Wednesday afternoon, she calls me to tell me that he had run through her electric fence–he had some trouble with the hills at her place, we suspect he started running and couldn’t stop–and impaled himself on a large bush. She found him at the feeder, eating calmly, with a 2" wide branch sticking out of his chest. She put him down on the spot. The branch went about 18" into his chest cavity. To this day, I think that horse was telling me he didn’t want to wait one more day. I’m not a woo person, but I’m still convinced that he knew and he was ready.

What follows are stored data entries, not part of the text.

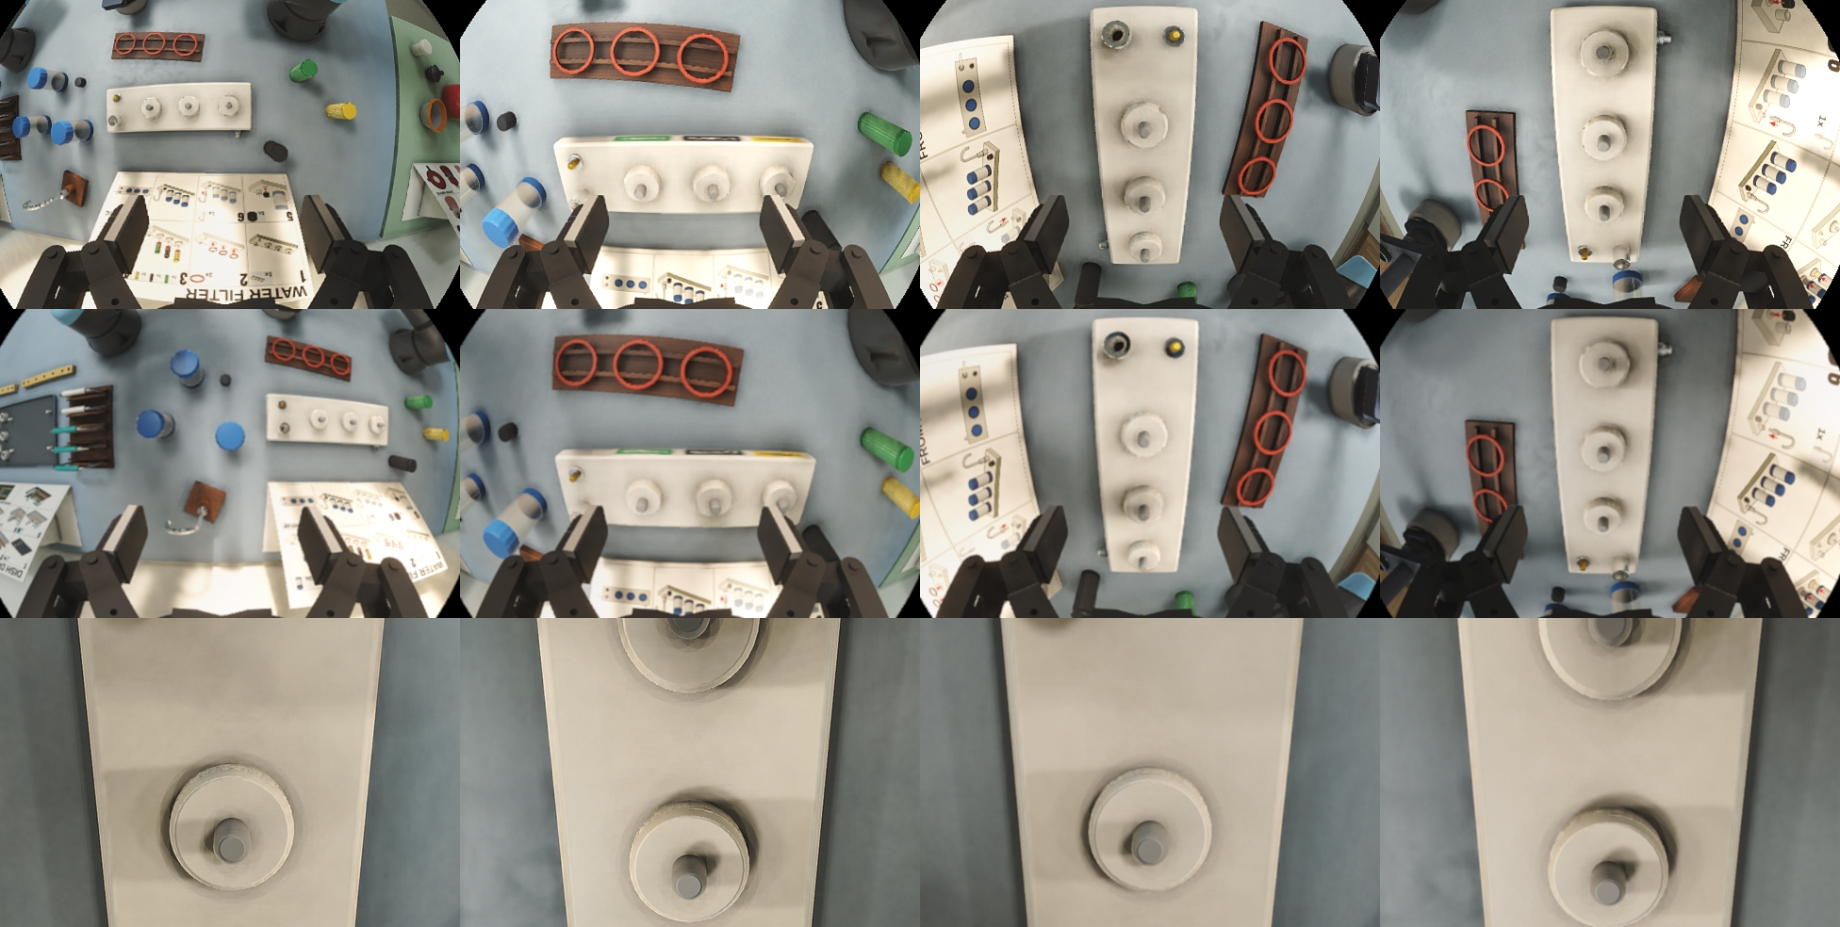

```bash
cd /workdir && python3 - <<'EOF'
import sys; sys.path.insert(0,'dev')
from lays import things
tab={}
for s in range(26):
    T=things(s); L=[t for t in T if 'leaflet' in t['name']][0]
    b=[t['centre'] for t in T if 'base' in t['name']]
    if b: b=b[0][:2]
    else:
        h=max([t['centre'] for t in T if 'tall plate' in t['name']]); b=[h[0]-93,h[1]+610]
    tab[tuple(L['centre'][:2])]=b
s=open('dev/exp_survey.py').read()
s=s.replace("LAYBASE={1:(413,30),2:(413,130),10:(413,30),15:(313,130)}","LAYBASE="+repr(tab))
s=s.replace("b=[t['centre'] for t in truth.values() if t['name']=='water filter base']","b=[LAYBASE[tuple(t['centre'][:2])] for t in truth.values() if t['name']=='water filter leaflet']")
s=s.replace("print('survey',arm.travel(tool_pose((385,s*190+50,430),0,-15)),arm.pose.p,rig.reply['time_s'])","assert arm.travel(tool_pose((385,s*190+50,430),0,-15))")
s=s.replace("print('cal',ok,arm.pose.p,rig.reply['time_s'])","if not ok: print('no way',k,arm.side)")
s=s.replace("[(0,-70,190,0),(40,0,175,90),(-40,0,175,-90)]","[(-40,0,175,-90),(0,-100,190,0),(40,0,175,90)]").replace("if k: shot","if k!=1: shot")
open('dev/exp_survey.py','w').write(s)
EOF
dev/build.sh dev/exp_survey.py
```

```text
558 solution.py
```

In retrospect, we think he’d been flipped over by the previous owners multiple times. I also learned from his track trainer that he had two full brothers who had to be euthanized due to Wobbler’s. I’ll never know for sure. Only a handful of people know that I had planned to put him down before the accident. Of those, most were/are understanding and supportive, a couple were put off by it, and one person who I considered a friend truly believes I was going to murder this horse unnecessarily. That I was obligated to sink thousands of dollars I don’t have into diagnostics and treatment, or find this 17h young, powerful, and in some cases violent horse a home that would do them or retire him. It was ugly, and sad, and I hated to lose the friendship. But I believe to my core that I did the right thing by the horse, even if he ultimately made the decision for me. I will not be ashamed of that.
If I could go back in time, I would do things very differently–because I ignored my gut instincts that something was REALLY wrong for 18 months and allowed vets and other people to tell me I was overthinking it, that it was just this or that or the other thing. I don’t regret that I gave him the best final 18 months of his life that I could, and he died loved and cared for and having learned that people were safe instead of brutal. I could not have rehomed this horse in good conscience. But I regret the debt I put myself into and stress and negative consequences that had for me, personally. I regret dragging it out for as long as I did instead of listening to the voice in the back of my head that started saying “I think I know where this is going to end up” around month 2.
All this long post to say, if you’re thinking about it, it’s time. You know the horse better than anyone. If money is no object, and you really think you couldn’t bear to let him go without throwing every possible therapy at him, by all means, give it a shot…but at the end of the day, the horse doesn’t know a damn thing about tomorrow. He knows that his back hurts, he knows that he’s fed, he knows today. What you’re describing is not an animal that’s content just hanging out in his field. Sure, he’s not in blatant excruciating pain…but I don’t believe that’s a fair metric to use. Many, many people drag this decision out for so long, trying to beat back the inevitable. The only one that suffers for it is the horse. Better a day, a week, a month too soon than a moment too late.
So sorry you’re faced with this. Whatever you decide, this internet stranger supports you.